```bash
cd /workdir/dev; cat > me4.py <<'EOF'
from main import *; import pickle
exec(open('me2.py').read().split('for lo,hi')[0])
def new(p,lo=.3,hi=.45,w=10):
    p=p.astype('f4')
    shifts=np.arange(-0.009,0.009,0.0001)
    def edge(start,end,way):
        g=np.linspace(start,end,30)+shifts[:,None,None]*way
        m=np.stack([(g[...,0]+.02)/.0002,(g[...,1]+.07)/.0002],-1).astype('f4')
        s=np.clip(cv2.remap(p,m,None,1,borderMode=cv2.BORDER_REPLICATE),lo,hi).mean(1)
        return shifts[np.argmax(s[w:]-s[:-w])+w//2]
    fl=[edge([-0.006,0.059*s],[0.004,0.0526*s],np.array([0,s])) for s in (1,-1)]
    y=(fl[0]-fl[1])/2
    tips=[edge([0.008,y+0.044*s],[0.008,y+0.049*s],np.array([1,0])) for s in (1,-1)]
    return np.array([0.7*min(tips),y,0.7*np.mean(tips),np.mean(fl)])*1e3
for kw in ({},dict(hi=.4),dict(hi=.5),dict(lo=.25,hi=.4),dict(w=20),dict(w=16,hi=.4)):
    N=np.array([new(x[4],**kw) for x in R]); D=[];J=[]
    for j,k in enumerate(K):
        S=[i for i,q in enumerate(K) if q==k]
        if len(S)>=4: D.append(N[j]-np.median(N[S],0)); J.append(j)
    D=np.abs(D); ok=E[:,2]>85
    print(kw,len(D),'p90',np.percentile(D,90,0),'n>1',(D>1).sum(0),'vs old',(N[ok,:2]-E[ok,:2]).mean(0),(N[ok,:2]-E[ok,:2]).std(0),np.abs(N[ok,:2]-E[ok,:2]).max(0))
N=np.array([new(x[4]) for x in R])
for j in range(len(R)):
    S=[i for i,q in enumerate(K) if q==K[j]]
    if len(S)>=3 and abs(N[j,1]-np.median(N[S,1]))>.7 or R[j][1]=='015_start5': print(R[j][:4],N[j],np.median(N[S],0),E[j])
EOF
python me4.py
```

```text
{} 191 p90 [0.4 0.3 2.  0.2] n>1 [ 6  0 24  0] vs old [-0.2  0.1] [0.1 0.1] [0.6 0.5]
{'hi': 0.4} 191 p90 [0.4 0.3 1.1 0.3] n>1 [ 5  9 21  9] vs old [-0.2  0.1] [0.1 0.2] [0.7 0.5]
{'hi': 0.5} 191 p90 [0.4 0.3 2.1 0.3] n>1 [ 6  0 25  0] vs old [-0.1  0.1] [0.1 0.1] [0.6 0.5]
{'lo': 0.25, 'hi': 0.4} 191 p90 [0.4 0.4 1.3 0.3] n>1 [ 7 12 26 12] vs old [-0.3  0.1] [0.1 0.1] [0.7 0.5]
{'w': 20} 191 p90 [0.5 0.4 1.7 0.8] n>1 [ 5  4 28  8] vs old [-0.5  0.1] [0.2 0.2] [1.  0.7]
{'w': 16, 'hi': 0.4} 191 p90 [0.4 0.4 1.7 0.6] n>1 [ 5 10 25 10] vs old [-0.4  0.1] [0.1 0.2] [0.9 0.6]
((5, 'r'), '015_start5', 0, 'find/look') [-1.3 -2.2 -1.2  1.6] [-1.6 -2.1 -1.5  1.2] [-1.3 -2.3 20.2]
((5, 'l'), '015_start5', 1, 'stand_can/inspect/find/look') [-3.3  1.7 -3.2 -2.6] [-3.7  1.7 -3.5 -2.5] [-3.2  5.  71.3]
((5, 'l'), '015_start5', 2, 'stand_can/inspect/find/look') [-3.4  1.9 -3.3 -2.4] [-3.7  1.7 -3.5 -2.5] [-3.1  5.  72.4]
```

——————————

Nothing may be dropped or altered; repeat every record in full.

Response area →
```bash
cd /workdir/dev; cat > me4.py <<'EOF'
from main import *; import pickle
exec(open('me2.py').read().split('for lo,hi')[0])
def new(p,lo=.3,hi=.45,w=10):
    p=p.astype('f4')
    shifts=np.arange(-0.009,0.009,0.0001)
    def edge(start,end,way):
        g=np.linspace(start,end,30)+shifts[:,None,None]*way
        m=np.stack([(g[...,0]+.02)/.0002,(g[...,1]+.07)/.0002],-1).astype('f4')
        s=np.clip(cv2.remap(p,m,None,1,borderMode=cv2.BORDER_REPLICATE),lo,hi).mean(1)
        return shifts[np.argmax(s[w:]-s[:-w])+w//2]
    fl=[edge([-0.006,0.059*s],[0.004,0.0526*s],np.array([0,s])) for s in (1,-1)]
    y=(fl[0]-fl[1])/2
    tips=[edge([0.008,y+0.044*s],[0.008,y+0.049*s],np.array([1,0])) for s in (1,-1)]
    return np.array([0.7*min(tips),y,0.7*np.mean(tips),np.mean(fl)])*1e3
for kw in ({},dict(hi=.4),dict(hi=.5),dict(lo=.25,hi=.4),dict(w=20),dict(w=16,hi=.4)):
    N=np.array([new(x[4],**kw) for x in R]); D=[];J=[]
    for j,k in enumerate(K):
        S=[i for i,q in enumerate(K) if q==k]
        if len(S)>=4: D.append(N[j]-np.median(N[S],0)); J.append(j)
    D=np.abs(D); ok=E[:,2]>85
    print(kw,len(D),'p90',np.percentile(D,90,0),'n>1',(D>1).sum(0),'vs old',(N[ok,:2]-E[ok,:2]).mean(0),(N[ok,:2]-E[ok,:2]).std(0),np.abs(N[ok,:2]-E[ok,:2]).max(0))
N=np.array([new(x[4]) for x in R])
for j in range(len(R)):
    S=[i for i,q in enumerate(K) if q==K[j]]
    if len(S)>=3 and abs(N[j,1]-np.median(N[S,1]))>.7 or R[j][1]=='015_start5': print(R[j][:4],N[j],np.median(N[S],0),E[j])
EOF
python me4.py
```

```text
{} 191 p90 [0.4 0.3 2.  0.2] n>1 [ 6  0 24  0] vs old [-0.2  0.1] [0.1 0.1] [0.6 0.5]
{'hi': 0.4} 191 p90 [0.4 0.3 1.1 0.3] n>1 [ 5  9 21  9] vs old [-0.2  0.1] [0.1 0.2] [0.7 0.5]
{'hi': 0.5} 191 p90 [0.4 0.3 2.1 0.3] n>1 [ 6  0 25  0] vs old [-0.1  0.1] [0.1 0.1] [0.6 0.5]
{'lo': 0.25, 'hi': 0.4} 191 p90 [0.4 0.4 1.3 0.3] n>1 [ 7 12 26 12] vs old [-0.3  0.1] [0.1 0.1] [0.7 0.5]
{'w': 20} 191 p90 [0.5 0.4 1.7 0.8] n>1 [ 5  4 28  8] vs old [-0.5  0.1] [0.2 0.2] [1.  0.7]
{'w': 16, 'hi': 0.4} 191 p90 [0.4 0.4 1.7 0.6] n>1 [ 5 10 25 10] vs old [-0.4  0.1] [0.1 0.2] [0.9 0.6]
((5, 'r'), '015_start5', 0, 'find/look') [-1.3 -2.2 -1.2  1.6] [-1.6 -2.1 -1.5  1.2] [-1.3 -2.3 20.2]
((5, 'l'), '015_start5', 1, 'stand_can/inspect/find/look') [-3.3  1.7 -3.2 -2.6] [-3.7  1.7 -3.5 -2.5] [-3.2  5.  71.3]
((5, 'l'), '015_start5', 2, 'stand_can/inspect/find/look') [-3.4  1.9 -3.3 -2.4] [-3.7  1.7 -3.5 -2.5] [-3.1  5.  72.4]
```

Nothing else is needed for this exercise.